People actually got tired of Fred Astaire and Ginger Rogers! – this seems incredible. How could you ever get tired of those two? Nevertheless, it seems to have happened. Not just Fred Astaire and Ginger Rogers, but eventually of musicals. In What The Eye Hears: A History of Tap Dancing, Brian Seibert wonders the same thing about tap dancing. Could people have simply been over-saturated with tap dancing after the fifties? After all, it was everywhere: stage, movies, even TV. Now, as Bloom points out, even many B musicals (though certainly not all) seem like “mini masterpieces” because of the professional know-how and talent that went into them, but they seem to have eventually wearied people.
Though not my grandmother. She didn’t leave musicals in the 1950s; musicals left her. They were her favorite genre (along with Hitchcock), but gradually there were less to see.
Many racist films were not meant to be racist – Many movies that contain racist material were actually trying to be progressive. There were several all-black musicals made (Cabin in the Sky, Stormy Weather) and given an A musical budget, but lack of understanding prevented them from fully ridding themselves of stereotypical portrayals and even cemented some.
But for me it is a reminder not to condescend to people with “benighted” views.

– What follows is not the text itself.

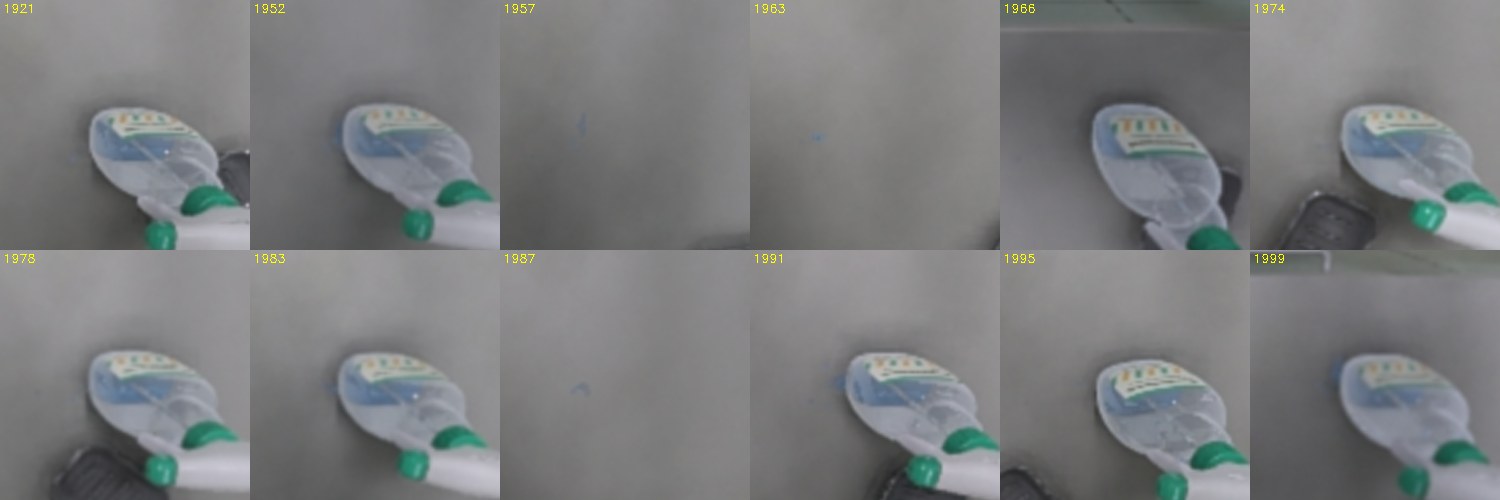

It’s easier today not to be racist because it is not considered socially acceptable to be racist and it’s easier to rid ourselves of stereotypes because people of different ethnicities and backgrounds are much less segregated. Through the internet and social media and even movies and shows, we are less isolated in our own respective cultures. As Bloom pointed out, in the 1930s, most black and white people did not intermix socially. Now, we are even more familiar with how people live in other countries.
It’s doesn’t mean there isn’t racism today, but that it is easier not to be racist. However, at least these people were trying, even if they didn’t fully succeed (though there are numerous examples in films were people didn’t even try).
Here is a quote from Hal Johnson, a black musician and director who was asked by Cabin in the Sky’s associate producer to review the script for possible offensive material.
At the moment, the dialect in your script is a weird but a priceless conglomeration of pre-Civil War constructions mixed with up-to-the minute Harlem slang and heavily sprinkled with a type of verb which Amos and Andy purloined from Miller and Lyles, the Negro comedians: all adding up to a lingo which has never been heard nor spoken on land or sea by any human being, and would most certainly be “more than Greek” to the ignorant Georgia Negroes in your play.
Musicals as spectacle – I’d like to end this post with a quote by Bloom that ticked my funny bone. He wrote this while discussing the seriously psychedelic The Gang’s All Here, with bananas, almost no plot, Carmen Miranda, Busby Berkeley and floating stars. Seriously, if you have not seen this one, you really should.
The great dramatic spectacles such as Ben-Hur, El Cid, and Lawrence of Arabia were astounding in their scope but they had to be, given their plot. Movies such as the 1997 Titanic may amaze us for their sheer scale but they do not provoke that perfect mixture of awe, astonishment, glee and guilty pleasure boasted by the spectacular movie musical of the past.